On the note of capture, the LDS Church was a commune and favored free love in the form of polygamy in its inception. The power base was captured by the right, making Utah the most Republican state. It is possible for the power base to be captured and transformed in other unexpected ways in the future.

The MTC, of course, is a private self funded effort. If this is how people chose to spend their time and money; then, so be it. A system where one throws the coercive power of government subsidized by taxpayers' dollars into an indoctrination effort, then the results are likely to be akin to the East German Stasi.

When people are inside organizations like the MTC or Acorn, they see it as something that is wonderful in every way. People on the inside of a powerbase tend to see it as righteous. People on the outside, however, see the efforts as something which is concentrating excessive power in a very small number of hands.

Anyway, Obama's plan to use scholarships to coerce students into volunteering for groups like Acorn does not suit my temperament.

Back to the debate ...

IMHO, the moderator spent too much time talking about issues where the president really should not be involved.

Remember, we are all supposed to be filled with hatred of the "Bush Imperial Presidency." The sins of the hated Bush all revolve around George Bush's usurping power that should not belong to the president.

However, the moderator kept asking questions that fall outside of the presidency.

For example, the moderator asked questions about how each candidate would balance the budget. The Constitution places the purse strings of the government in the hands of Congress.

IMHO, all of the questions about the economy, health care and education were also out of bounds. Our highly centralized government has the president doing too much.

The president is simply too far removed from these areas to be the decider on these issues. Doesn't anyone remember the ridicule Bush received when he said he was "The Decider?"

The president shouldn't be the person coming up with the plans. The president should be working to build consensus around the plans initiated by others.

In the limited form of government conceived by the founders, most of the decisions involving our personal lives (like health care and education) should be made locally, and not in Washington.

Oddly, McCain did okay with the few questions related to my view of what a president should be doing. He should have pointed out the questions in the debate were not relevant to the duties of the president.

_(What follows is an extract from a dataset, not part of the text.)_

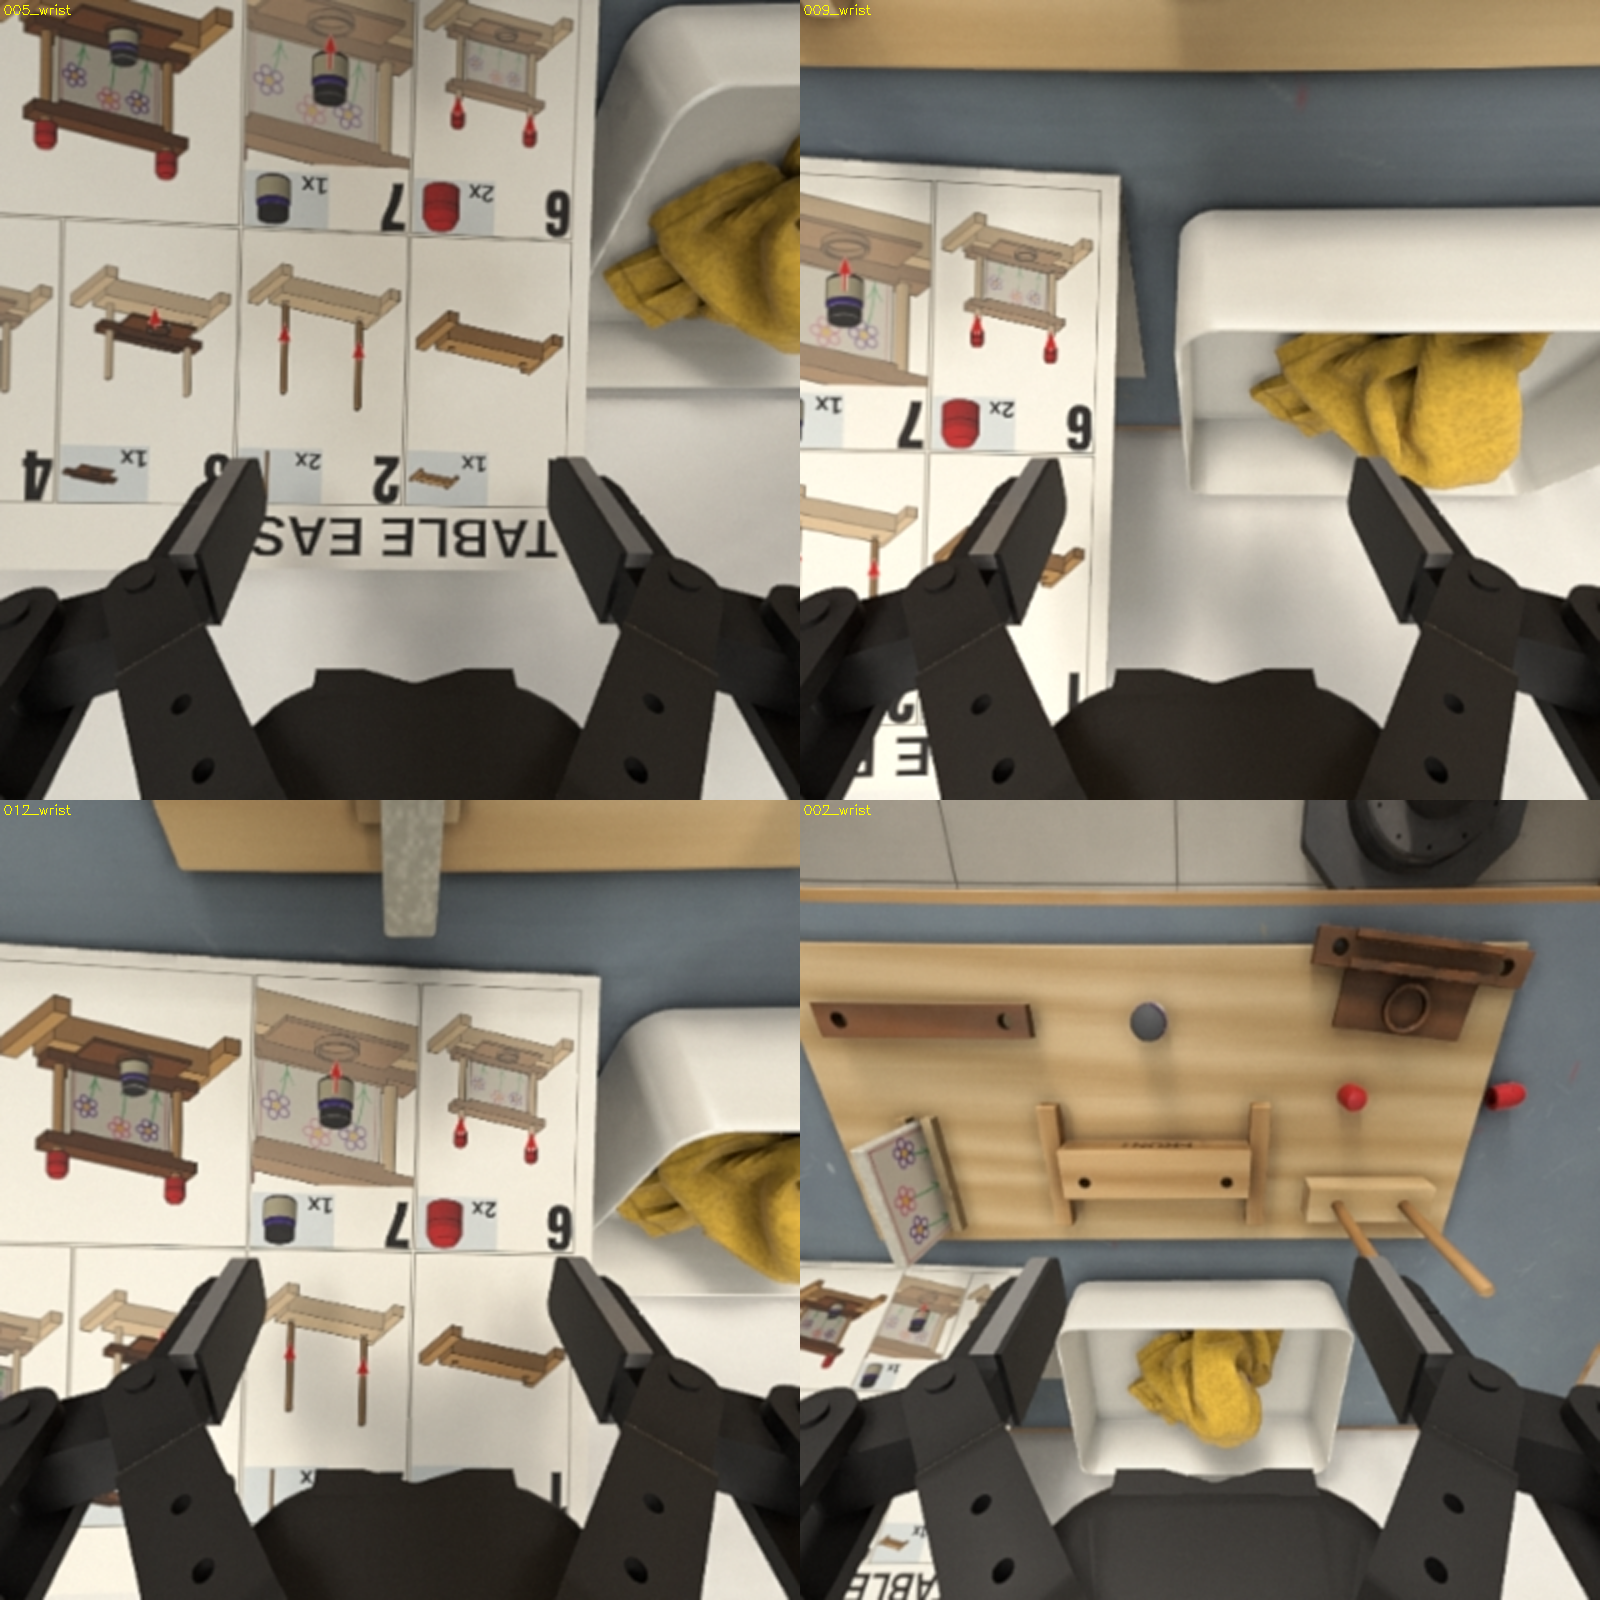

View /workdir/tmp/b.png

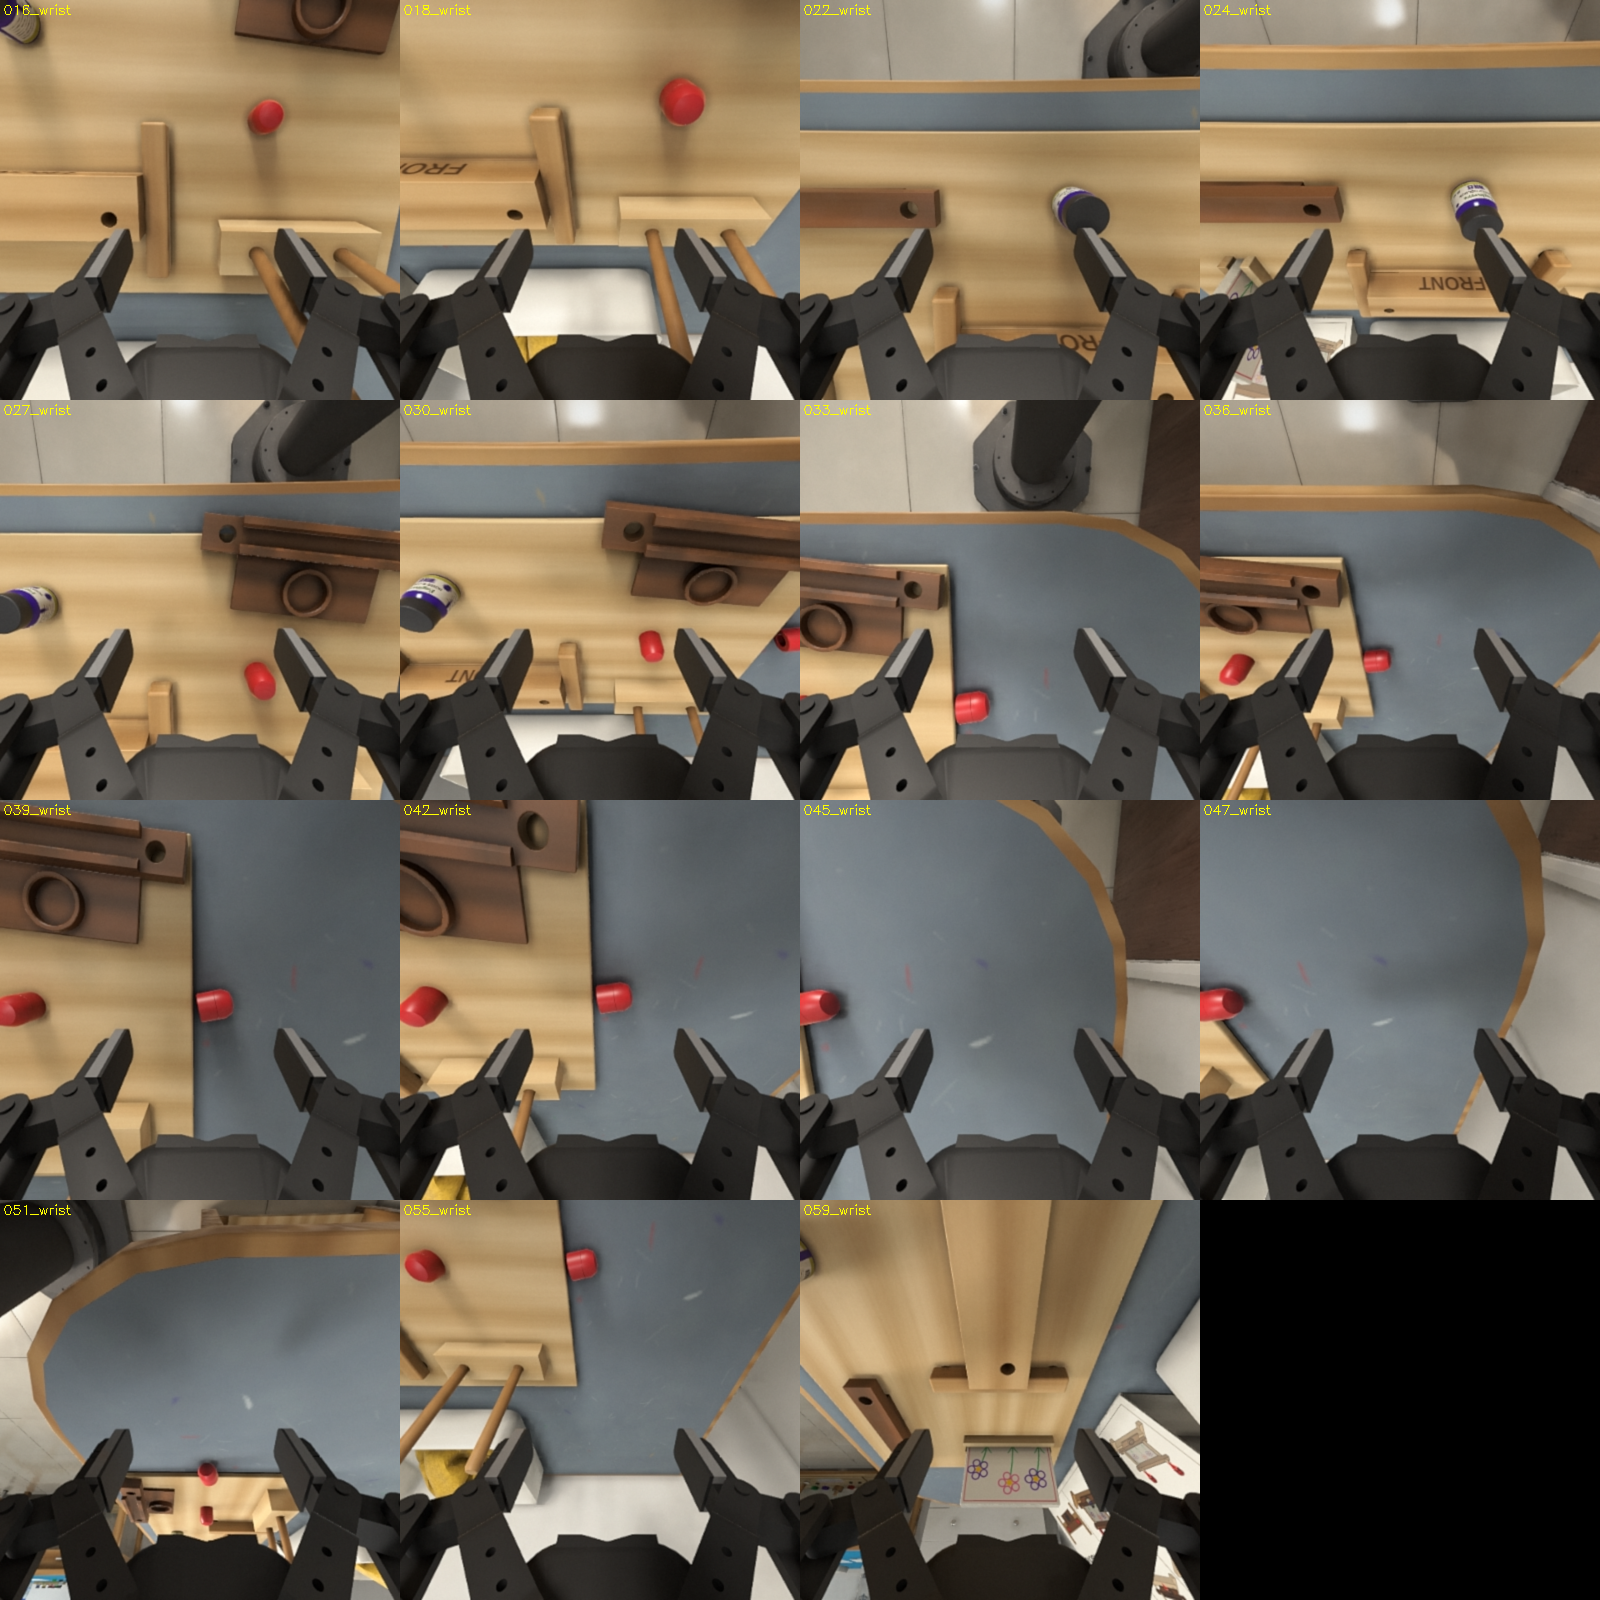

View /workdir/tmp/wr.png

I think too much of our minds are taken up with the big centralized machines of the big stock market, the big federal government, big education, and big medicine.

The great market collapse happened because big federal agencies (FannieMae and FreddieMac) centralized the mortgage industry. The mechanism was captured by groups seeking quick bucks on commissions for bad loans, and community organizers who pressured banks into making risky loans for political ends.

We will not find security in these big centralized systems because the rogues of the world are skilled at infilitrating and capturing the system.

This brings us back full circle to Bill Ayers. Billionaire Annenberg created a big fund to help improve public education. It was infiltrated and captured by people who seek to radicalize education.

Real security comes in the form of a limited government that focuses on doing what it is supposed to do well, and with smaller distributed organizations focusing on doing their jobs well.

The world falls apart when we depend on big markets, big government or big education.